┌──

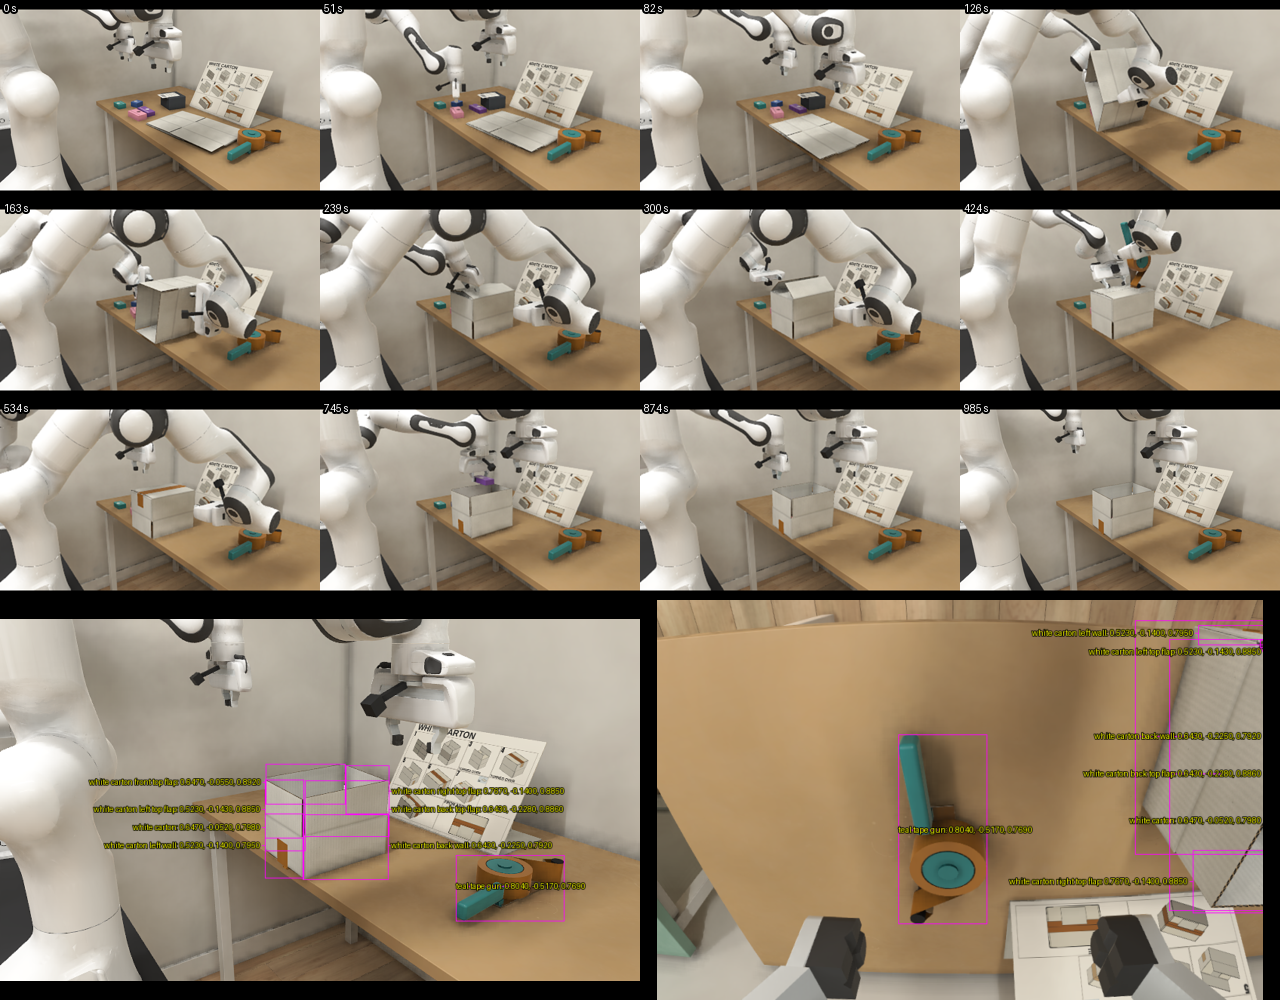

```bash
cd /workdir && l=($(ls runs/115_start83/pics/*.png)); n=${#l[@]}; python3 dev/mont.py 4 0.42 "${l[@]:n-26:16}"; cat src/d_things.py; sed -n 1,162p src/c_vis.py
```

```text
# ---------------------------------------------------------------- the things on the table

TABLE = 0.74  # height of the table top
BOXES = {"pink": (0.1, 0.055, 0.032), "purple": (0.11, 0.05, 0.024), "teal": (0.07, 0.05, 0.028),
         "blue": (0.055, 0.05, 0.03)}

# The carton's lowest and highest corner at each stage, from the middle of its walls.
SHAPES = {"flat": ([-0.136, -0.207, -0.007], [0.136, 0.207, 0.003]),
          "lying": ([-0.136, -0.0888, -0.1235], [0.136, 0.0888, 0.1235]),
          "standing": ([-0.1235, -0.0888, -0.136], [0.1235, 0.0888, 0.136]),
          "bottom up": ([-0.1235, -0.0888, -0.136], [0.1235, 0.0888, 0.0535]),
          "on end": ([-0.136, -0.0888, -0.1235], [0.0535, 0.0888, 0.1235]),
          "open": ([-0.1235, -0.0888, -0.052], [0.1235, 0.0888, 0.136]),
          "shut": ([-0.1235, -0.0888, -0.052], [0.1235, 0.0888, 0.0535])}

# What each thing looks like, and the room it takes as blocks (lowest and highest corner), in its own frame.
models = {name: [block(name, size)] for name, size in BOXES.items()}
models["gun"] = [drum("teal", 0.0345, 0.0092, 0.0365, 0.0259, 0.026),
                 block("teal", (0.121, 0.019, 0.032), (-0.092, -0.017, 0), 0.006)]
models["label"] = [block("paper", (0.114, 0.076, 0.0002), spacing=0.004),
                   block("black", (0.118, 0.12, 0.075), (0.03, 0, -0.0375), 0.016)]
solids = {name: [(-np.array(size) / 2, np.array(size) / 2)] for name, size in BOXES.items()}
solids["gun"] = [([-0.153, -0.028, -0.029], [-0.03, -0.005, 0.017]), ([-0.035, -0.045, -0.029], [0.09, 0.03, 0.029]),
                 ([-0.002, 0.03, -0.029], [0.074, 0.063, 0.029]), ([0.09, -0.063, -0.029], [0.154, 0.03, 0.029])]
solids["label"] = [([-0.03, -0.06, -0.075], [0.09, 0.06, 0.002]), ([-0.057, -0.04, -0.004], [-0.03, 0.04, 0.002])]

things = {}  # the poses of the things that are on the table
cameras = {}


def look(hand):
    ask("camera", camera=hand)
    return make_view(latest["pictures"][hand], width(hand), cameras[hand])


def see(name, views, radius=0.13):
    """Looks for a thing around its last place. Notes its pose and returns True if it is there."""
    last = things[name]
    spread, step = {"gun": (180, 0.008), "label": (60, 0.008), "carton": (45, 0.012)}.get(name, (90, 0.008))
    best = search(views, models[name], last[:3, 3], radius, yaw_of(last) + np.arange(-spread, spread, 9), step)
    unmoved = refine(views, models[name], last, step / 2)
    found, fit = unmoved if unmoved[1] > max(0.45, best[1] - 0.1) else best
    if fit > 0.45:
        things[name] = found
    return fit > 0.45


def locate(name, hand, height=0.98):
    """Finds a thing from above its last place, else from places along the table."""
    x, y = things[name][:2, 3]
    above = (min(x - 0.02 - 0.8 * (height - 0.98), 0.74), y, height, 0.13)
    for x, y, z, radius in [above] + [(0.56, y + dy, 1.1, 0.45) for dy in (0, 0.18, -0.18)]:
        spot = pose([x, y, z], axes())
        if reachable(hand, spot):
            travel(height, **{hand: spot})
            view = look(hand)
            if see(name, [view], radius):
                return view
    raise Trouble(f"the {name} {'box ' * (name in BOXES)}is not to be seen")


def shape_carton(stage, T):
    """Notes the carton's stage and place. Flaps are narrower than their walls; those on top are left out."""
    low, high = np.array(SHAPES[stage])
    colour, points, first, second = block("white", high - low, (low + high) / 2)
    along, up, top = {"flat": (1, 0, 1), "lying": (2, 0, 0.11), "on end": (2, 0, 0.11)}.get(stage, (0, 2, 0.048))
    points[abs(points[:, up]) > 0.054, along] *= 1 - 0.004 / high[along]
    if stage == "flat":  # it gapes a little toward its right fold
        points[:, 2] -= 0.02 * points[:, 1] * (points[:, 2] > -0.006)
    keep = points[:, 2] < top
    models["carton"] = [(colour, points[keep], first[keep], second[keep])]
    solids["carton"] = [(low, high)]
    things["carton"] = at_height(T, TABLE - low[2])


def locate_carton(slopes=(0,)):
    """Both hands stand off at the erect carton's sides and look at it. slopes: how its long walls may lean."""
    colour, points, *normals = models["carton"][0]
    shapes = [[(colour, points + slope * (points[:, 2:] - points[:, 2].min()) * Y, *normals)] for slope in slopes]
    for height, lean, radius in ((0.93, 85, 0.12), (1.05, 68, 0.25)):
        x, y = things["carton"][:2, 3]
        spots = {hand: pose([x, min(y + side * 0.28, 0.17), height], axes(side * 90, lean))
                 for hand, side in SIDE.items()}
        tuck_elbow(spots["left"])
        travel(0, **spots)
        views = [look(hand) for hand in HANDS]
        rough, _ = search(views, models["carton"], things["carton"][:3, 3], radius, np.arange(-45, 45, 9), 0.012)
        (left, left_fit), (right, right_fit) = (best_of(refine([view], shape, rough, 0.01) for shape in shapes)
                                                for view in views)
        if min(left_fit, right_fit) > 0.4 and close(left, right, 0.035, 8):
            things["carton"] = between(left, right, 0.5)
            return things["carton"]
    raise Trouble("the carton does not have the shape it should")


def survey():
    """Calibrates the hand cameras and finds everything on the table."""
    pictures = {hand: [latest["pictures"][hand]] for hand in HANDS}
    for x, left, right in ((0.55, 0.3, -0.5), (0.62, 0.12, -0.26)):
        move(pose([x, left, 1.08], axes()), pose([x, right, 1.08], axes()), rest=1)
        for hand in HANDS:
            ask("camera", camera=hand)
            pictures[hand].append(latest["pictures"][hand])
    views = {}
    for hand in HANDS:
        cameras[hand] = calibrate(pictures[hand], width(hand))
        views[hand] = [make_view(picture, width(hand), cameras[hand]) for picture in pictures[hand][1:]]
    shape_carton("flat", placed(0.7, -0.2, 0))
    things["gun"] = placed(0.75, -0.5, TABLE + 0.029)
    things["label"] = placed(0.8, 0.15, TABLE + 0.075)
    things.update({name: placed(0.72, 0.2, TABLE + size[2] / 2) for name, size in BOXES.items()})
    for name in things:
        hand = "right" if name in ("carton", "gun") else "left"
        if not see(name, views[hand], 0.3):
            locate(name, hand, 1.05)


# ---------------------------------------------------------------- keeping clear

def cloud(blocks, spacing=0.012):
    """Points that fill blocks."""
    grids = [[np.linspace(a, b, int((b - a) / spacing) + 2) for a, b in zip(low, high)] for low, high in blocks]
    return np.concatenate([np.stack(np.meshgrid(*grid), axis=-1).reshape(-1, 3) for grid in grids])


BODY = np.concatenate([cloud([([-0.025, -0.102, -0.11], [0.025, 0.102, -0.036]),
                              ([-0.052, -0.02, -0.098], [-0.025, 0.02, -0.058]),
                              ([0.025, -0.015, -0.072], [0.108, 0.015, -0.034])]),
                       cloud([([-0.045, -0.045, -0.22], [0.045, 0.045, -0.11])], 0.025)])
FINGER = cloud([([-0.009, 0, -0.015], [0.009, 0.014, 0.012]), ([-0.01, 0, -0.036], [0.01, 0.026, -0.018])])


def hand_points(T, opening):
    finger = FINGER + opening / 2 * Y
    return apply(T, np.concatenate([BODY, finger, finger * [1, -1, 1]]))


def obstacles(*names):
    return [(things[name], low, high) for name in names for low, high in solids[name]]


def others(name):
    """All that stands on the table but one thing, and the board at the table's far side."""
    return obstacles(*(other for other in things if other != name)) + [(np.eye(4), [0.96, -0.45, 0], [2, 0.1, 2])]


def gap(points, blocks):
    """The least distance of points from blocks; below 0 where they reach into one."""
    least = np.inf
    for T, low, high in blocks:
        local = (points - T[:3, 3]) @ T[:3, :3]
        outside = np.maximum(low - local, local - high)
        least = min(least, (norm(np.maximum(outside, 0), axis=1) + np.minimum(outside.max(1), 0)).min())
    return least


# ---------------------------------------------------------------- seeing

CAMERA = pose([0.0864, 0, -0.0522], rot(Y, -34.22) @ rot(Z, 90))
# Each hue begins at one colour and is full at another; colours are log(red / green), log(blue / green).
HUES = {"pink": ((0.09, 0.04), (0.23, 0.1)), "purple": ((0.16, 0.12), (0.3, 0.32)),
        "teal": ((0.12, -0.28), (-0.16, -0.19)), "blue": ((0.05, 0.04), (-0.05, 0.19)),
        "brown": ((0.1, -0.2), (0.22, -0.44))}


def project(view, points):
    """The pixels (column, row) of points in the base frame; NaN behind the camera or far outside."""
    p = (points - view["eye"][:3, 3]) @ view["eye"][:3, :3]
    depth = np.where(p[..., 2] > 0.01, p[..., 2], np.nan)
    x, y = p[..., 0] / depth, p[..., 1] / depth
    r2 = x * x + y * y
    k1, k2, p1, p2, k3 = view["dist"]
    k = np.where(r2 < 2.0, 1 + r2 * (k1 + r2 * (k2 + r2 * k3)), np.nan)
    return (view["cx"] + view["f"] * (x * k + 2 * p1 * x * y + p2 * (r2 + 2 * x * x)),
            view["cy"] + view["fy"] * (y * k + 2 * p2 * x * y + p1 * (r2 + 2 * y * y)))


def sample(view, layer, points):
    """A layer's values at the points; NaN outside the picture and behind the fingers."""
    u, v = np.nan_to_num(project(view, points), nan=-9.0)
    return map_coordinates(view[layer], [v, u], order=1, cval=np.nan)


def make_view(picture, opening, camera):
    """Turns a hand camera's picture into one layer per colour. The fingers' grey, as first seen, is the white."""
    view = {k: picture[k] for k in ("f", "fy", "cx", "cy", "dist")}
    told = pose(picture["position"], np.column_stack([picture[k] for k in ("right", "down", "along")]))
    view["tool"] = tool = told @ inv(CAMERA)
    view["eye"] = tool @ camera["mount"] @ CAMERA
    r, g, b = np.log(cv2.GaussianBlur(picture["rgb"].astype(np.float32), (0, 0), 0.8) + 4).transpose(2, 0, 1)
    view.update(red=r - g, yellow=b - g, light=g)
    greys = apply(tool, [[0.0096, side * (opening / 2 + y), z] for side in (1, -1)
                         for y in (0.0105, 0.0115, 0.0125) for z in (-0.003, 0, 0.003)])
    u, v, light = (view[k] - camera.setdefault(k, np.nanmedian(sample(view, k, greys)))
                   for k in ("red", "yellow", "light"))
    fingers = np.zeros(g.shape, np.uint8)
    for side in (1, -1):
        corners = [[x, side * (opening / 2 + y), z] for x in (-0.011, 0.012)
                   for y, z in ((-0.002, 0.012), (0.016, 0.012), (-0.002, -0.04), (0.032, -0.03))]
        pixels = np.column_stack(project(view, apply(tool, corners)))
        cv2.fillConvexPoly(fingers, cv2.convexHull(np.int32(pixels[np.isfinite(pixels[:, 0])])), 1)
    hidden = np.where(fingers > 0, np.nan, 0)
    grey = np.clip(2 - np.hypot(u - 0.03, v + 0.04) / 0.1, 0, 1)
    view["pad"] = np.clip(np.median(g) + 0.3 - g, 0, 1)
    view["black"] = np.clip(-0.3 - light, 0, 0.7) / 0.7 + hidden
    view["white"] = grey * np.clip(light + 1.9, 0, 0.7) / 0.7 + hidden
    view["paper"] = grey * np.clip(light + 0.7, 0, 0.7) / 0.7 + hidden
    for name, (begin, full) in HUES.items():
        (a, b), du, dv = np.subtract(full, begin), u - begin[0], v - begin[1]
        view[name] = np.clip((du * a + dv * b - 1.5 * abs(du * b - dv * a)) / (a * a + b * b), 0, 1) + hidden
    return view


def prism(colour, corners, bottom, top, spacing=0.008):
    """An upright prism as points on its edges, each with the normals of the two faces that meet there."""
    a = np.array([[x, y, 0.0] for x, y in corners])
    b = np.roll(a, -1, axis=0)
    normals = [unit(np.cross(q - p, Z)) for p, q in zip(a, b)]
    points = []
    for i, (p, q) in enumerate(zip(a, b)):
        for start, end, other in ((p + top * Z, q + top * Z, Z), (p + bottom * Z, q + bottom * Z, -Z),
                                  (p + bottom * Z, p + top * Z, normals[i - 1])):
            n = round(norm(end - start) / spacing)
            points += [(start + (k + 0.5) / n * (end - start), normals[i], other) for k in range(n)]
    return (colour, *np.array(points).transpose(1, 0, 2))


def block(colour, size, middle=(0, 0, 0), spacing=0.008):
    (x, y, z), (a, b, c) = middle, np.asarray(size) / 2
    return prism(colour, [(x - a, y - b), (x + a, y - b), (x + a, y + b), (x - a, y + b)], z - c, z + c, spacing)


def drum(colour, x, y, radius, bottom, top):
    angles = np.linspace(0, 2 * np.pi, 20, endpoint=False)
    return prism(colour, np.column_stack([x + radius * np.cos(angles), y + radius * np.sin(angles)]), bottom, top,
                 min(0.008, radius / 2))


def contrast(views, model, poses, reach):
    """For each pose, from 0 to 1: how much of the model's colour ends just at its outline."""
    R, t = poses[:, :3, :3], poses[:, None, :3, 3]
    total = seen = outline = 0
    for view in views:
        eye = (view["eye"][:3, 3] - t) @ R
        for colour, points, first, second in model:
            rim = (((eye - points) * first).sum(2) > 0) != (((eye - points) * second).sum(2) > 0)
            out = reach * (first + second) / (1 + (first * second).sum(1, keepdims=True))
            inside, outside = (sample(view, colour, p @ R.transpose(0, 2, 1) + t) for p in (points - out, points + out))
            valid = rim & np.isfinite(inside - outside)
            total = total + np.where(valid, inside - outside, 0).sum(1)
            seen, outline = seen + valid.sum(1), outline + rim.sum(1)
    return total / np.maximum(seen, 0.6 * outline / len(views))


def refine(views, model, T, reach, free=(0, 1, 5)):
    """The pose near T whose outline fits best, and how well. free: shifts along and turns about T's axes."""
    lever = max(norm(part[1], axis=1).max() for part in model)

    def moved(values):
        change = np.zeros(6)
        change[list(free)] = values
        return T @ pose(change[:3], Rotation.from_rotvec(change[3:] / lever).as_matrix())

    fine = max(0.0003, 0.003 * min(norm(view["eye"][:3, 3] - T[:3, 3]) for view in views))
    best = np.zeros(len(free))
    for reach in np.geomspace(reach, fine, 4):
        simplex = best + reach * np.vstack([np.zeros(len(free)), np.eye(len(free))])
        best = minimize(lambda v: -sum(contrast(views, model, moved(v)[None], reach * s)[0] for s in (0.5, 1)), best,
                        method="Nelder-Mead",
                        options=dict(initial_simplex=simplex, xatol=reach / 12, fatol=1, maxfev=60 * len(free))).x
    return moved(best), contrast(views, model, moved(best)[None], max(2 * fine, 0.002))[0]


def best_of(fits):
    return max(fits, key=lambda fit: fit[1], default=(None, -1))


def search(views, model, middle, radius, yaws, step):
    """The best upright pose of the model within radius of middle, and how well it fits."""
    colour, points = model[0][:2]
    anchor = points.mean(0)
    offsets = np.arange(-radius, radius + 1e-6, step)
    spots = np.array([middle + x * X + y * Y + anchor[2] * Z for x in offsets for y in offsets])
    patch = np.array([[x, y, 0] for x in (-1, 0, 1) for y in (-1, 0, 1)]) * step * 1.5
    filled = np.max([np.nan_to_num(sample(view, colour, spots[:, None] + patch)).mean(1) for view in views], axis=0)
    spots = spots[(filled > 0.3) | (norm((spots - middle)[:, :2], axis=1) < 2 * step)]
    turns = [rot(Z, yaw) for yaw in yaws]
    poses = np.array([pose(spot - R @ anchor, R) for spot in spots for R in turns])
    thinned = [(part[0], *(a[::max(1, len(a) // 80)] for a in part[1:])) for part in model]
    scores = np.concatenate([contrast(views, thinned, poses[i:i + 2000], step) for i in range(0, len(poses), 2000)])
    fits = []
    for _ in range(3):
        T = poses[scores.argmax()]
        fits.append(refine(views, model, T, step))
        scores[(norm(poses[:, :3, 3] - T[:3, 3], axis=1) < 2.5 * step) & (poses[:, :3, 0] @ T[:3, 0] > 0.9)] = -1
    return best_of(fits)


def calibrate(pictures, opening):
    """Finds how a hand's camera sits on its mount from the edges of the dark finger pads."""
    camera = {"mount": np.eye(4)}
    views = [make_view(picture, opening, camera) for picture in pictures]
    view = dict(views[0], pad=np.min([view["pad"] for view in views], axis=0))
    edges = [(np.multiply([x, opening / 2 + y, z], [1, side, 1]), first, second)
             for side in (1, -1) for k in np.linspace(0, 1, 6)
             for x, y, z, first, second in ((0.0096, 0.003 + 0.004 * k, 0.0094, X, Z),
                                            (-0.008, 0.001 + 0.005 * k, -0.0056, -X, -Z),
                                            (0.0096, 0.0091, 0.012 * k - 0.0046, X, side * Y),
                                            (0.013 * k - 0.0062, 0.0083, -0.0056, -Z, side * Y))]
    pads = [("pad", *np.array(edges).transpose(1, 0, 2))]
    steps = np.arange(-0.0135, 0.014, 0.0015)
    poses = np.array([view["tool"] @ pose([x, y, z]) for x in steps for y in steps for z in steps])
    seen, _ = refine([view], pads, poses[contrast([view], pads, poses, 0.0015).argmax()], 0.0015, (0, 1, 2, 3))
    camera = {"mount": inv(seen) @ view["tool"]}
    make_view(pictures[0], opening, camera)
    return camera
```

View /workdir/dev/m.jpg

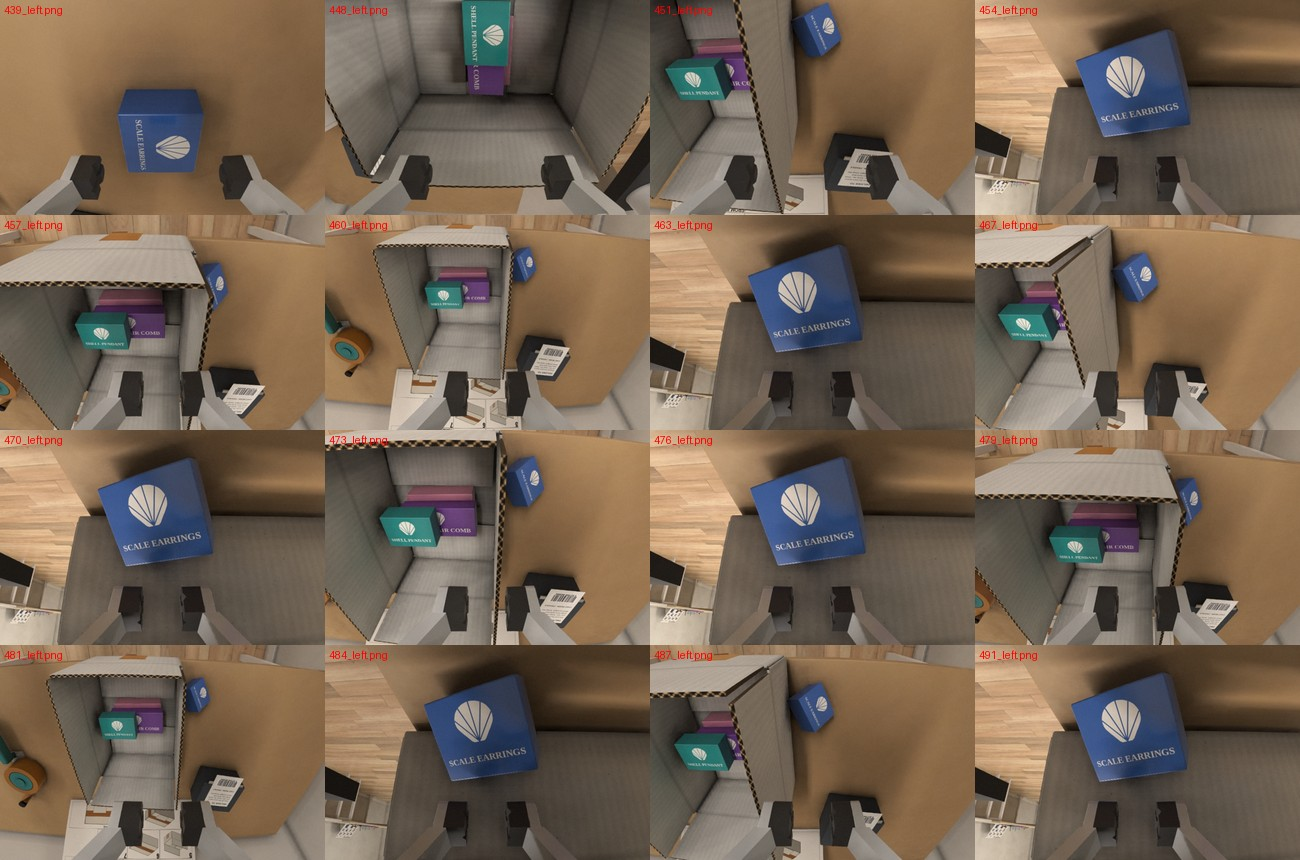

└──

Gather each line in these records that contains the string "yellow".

    view.update(red=r - g, yellow=b - g, light=g)
                   for k in ("red", "yellow", "light"))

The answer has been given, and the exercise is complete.